Post-Quantum Encryption

Recently I’ve been digging into the future of quantum computers and the computer scientists who are already fighting (and denying) them.

A quantum computer uses the concept made famous by Schrödinger’s Cat, superposition, to simultaneously store a one and a zero in each of its bits. In a true quantum computer, each of these so-called qubits would be entangled, so three qubits simultaneously represent the eight binary numbers from 000 to 111. As you add more qubits, this becomes more powerful but also more difficult to maintain. If you do get it working, though, it’s been proven that a true quantum computer would solve certain problems (BQP) which are difficult for us today, but are more easily solvable by quantum algorithms. This is when security and privacy people start getting involved — according to Shor’s Algorithm, the most popular encryption algorithms today will be especially vulnerable.

Current experiments take place in labs near absolute zero, and their qubits are only readable for short periods of time, so some credible researchers believe that a practical quantum computer will never exist. But if you use sensitive communication today, you can’t risk having people intercept the data today and decrypt it in the future. Google recently started experimenting with including a post-quantum algorithm in SSL/TLS (encryption between web browser and servers). The NSA (which is working on its own quantum computer) has advised NIST to start preparing for new standards in encryption algorithms. So it’s a good time to take a deep dive into cryptography.

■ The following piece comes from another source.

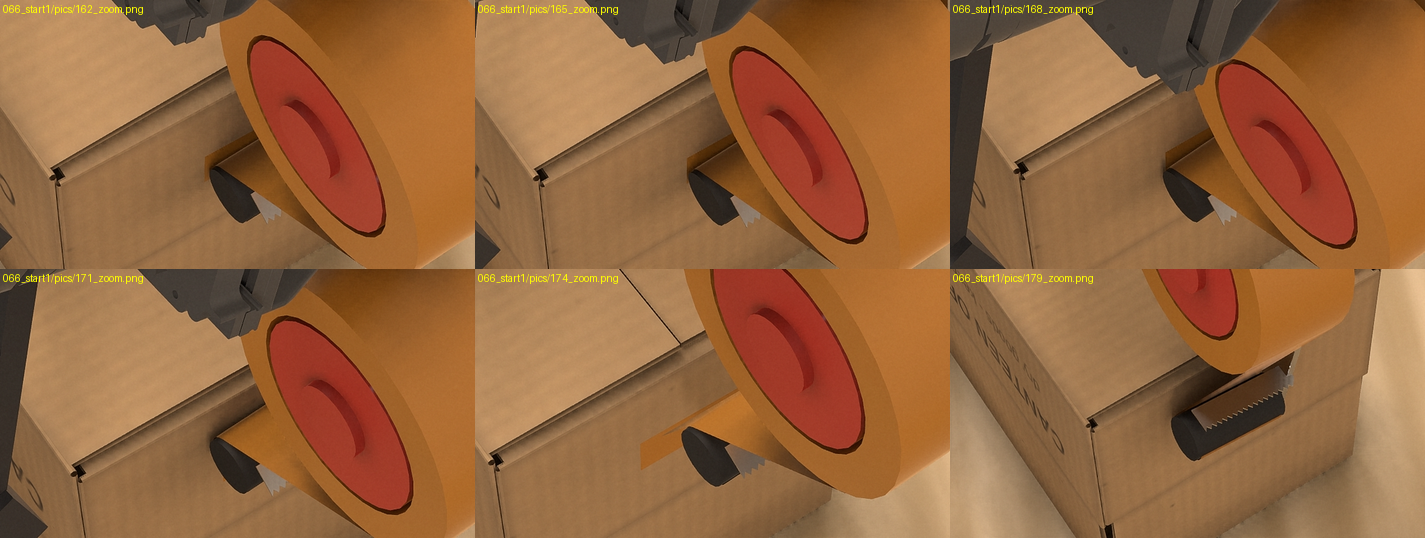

‘Post-quantum encryption’ covers a variety of algorithms which are believed to be secure both to classical and quantum computers. Almost everything that I know about this is from the Wikipedia page,, and the book Post-Quantum Cryptography (2009), which divide the field into four broad categories:

  • hash-based (encrypting messages with a digital signature and including the key for the next message)
  • code-based (adding errors to the message which the receiver will know how to remove using binary Goppa code)
  • lattice-based (based on a vector field)
  • multivariate quadratic equations

Each option relies on the programmer including certain parameters, and over time cryptographers are discovering new vulnerabilities and making recommendations. For example, a paper in 2008 recommended quadrupling the length of a key in the McEliece cryptosystem (code-based cryptography). With RSA and other integer-factorization algorithms dominating the market today, one fear is that researchers and programmers haven’t spent enough time to develop new tools and test their security. To compete in today’s market, programmers might simplify their tools and inadvertently weaken their protection from quantum computers.

The leading option today appears to be lattice-based cryptography, especially ring learning with errors. This is the system which Google is experimenting with in their ‘A New Hope’ test. Lattice-based crypto is receiving new interest and ring learning has just come about in the past few years, so Google is hedging their bets by combining it with a classical algorithm in their test.

Practically speaking, it might be better for Google to rearrange existing encryption ciphers in Chrome. AES-128 and AES-256 are two common algorithms today which use integer factorization. On a quantum computer, AES-256 would drop down to be as secure as AES-128 is today, and AES-128 would be unacceptably insecure. If you visit and scroll down, you’ll see that Chrome supports both but prefers AES-128. A smaller key size saves time for the server and browser, but my iPad prefers AES-256, and I don’t have any difficulty browsing the web that way. (update: I’ve been informed that AES-256 is good, but it still relies on an initial key exchange which is vulnerable, so ‘A New Hope’ would help out a lot).

One exciting benefit of lattice-based cryptography is that it can be used for fully homomorphic encryption. The concept is that a number or message can be encrypted by Alice, sent to Bob for some arithmetic operations, and returned to Alice without Bob seeing the unencrypted value. A simple example given was a currency exchange where Alice doesn’t want Bob to know how much money she’s converting. A more complex example would be a secure voting system which has reproducible vote totals.
Coming from the mapping industry, I wondered if this would be useful for geo-fencing and other situations where your location is important, but you don’t want to share your precise coordinates. I used a partially-homomorphic Paillier cryptosystem (not lattice actually) to write a Python server and simple webpage to create a ‘crypto geofence’.